But when she did arrive, he briefly forgot why he’d rung for her. It was just that it was such a pleasure to look at her, particularly after she’d clearly taken the stairs at a run and her cheeks were pink and her hair wasn’t anywhere near as tidy as she thought.

“Ah, good evening, Mrs. Fountain. I should like to say that it was very kind of you to inflict the willow bark tea upon me. Or rather, it was three parts kindness, one part desperation to make me something other than insufferable.”

Her eyes flew wide in alarm, but then he could see that she decided he was teasing.

“I’ll add ‘how to tame a prince’ to my heirloom recipes.”

“Splendid. You taught the girls at Miss Endicott’s Academy? A variety of subjects, I would imagine.”

“Yes.” She was clearly suddenly wary.

“And you enjoyed your position?”

“Yes.”

“Ah. My loquacious new housekeeper is suddenly taciturn. Why are you now a housekeeper, Mrs. Fountain, and not a teacher?”

She hesitated, then said, “I thought we conducted our interview on the day I was hired, Lord Lavay.”

“Mrs. Fountain, why don’t you have a seat and indulge my curiosity, if you will.”

He said it pleasantly, but it was the sort of tone that clearly brooked no argument.

She sat down in the chair as if she were mounting the steps to the guillotine.

He sat down opposite her. The firelight turned her fair skin a glowing amber, and her eyes were softer and shadowier.

“I said something out of turn,” she admitted softly.

“Shocking.”

That made her smile, and that was better.

He was a little concerned that if she’d said I committed a murder, he would have found a way to rationalize her current position. Perhaps merely keep her away from the meat cleavers, that sort of thing.

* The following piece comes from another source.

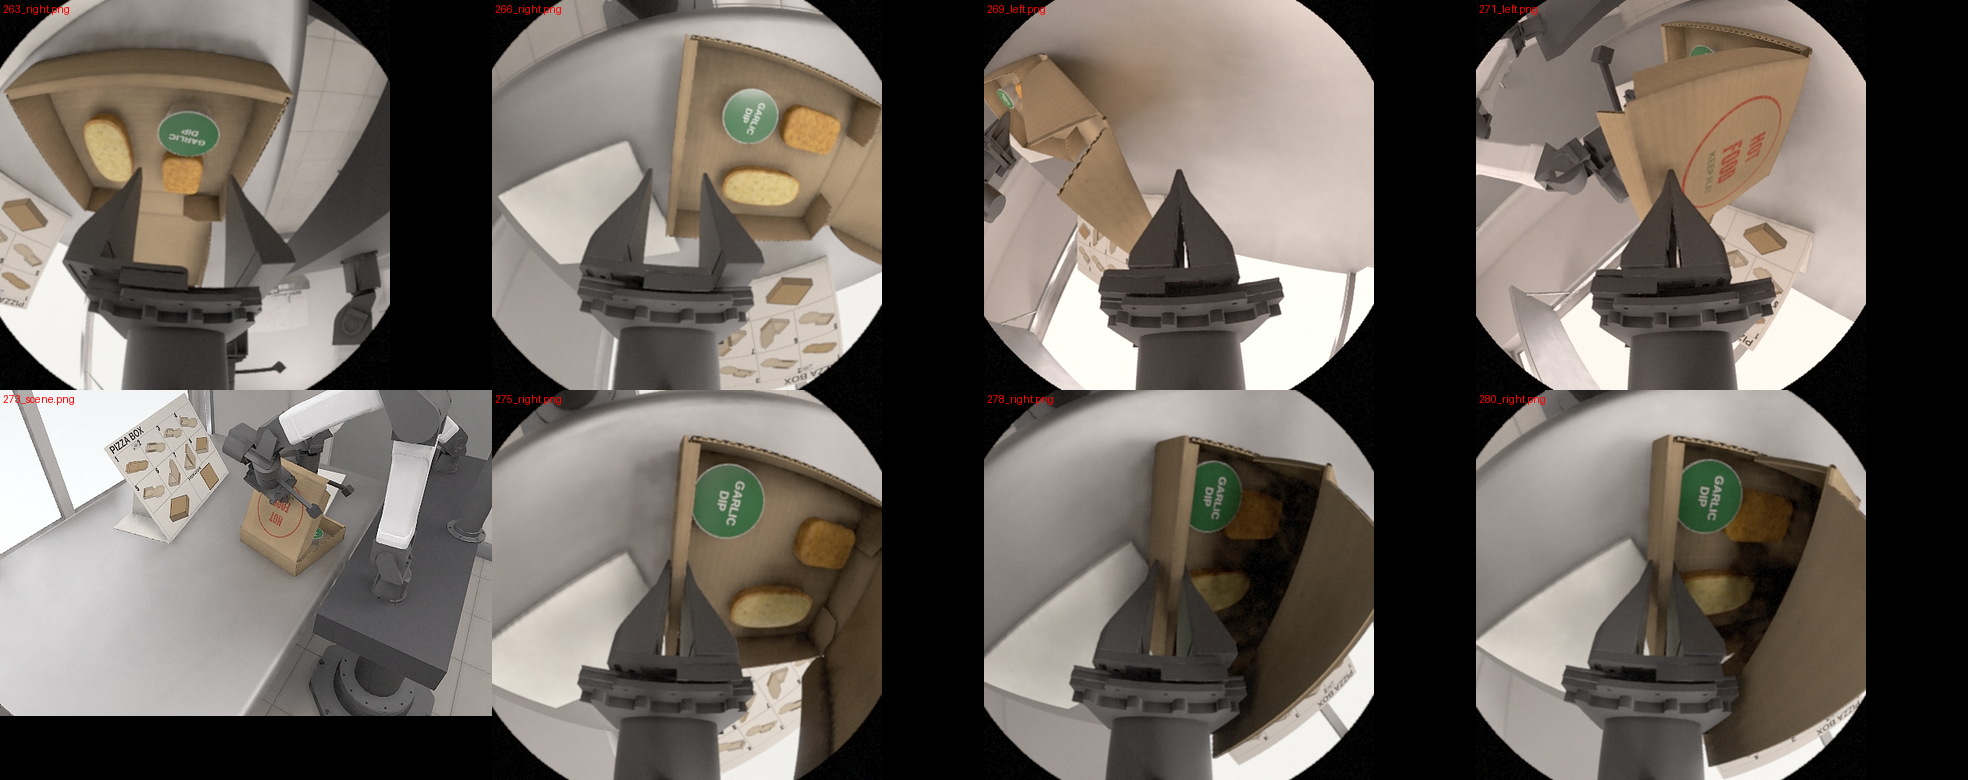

He shrugged with one shoulder. “In some places, such a thing is more welcome than others. One must choose one’s moment, of course, and one’s opponent. And do you see, I can shrug now with less pain. You have restored my vocabulary to me, Mrs. Fountain, with your willow bark tea and speaking out of turn.”

“I’m glad to hear it, sir.”

“And now I must ask you to rewrite the letter to my grandfather.”

She looked astonished again. “Was it unsatisfactory?”

He was amused at how doubtful she sounded. Clearly Mrs. Fountain was rarely found unsatisfactory.

“Someone wept upon it.”

It was stealthy. He’d deliberately ambushed her.

She froze.

And then she looked up at him with something like a plea in her eyes, as if she’d been caught in the act of a crime.

He loved that she hadn’t denied it.

They locked gazes for a moment.

“Where is your home, Mrs. Fountain?” he asked softly.

“Northumberland.” She said it almost numbly. Still surprised by the ambush.

“Ah.”

The big, healthy fire gave a hearty pop.

“Home becomes a part of you, doesn’t it?”

She seemed to be breathing through some sort of pain.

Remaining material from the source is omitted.